Un mot sur la médecine, les patients et le Dr Quimper

Lorsqu’Harold meurt d’une intoxication à l’aconit, due à la prise de comprimés de somnifère trafiqués, Miss Marple nous confie son aversion pour les comprimés. Les potions, il n’y a que cela de vrai ! Les potions de son enfance de couleur noire, marron (« ça c’était celle contre la toux »), blanche, « rose du Dr Machin-Chouette », sont toujours appréciées des habitants de St Mary Mead. La santé est dans le « flacon », pas dans le « comprimé » !

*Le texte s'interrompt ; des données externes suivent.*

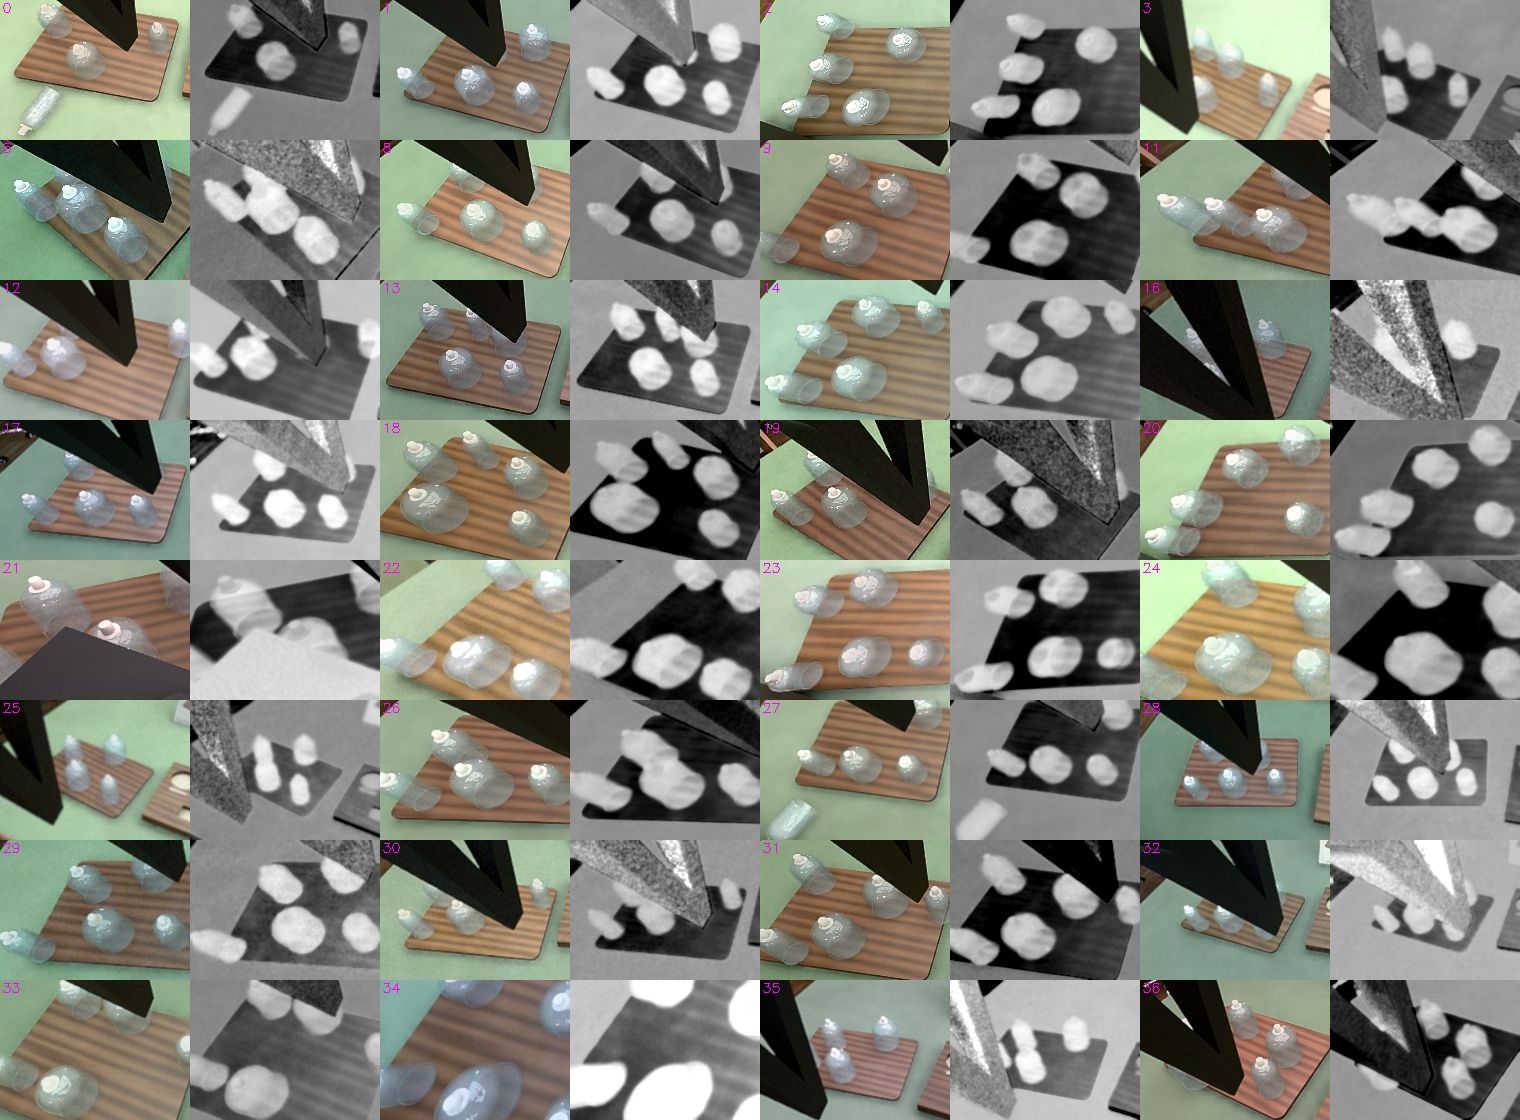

Il ne faut pas non plus oublier de dire un mot du médecin de famille, le Dr Quimper. Celui-ci possède une large clientèle, allant de la femme qui attend trop longtemps avant de consulter et se retrouve condamnée par peur d’un diagnostic défavorable, aux patients qui s’écoutent et consultent pour une « callosité » ou « un durillon », s’imaginant qu’il s’agit d’un cancer incurable.

Le train de 16h50, en bref

Le train de 16h50 nous mène tout droit chez les Crackenthorpe, une curieuse famille, qui ne semble pas si étonnée que cela de trouver un cadavre dans... un sarcophage conservé dans la propriété. Si l’on vous invite, mangez léger, évitez les cocktails et les toasts à base de rillettes de poisson. Attention aux arêtes !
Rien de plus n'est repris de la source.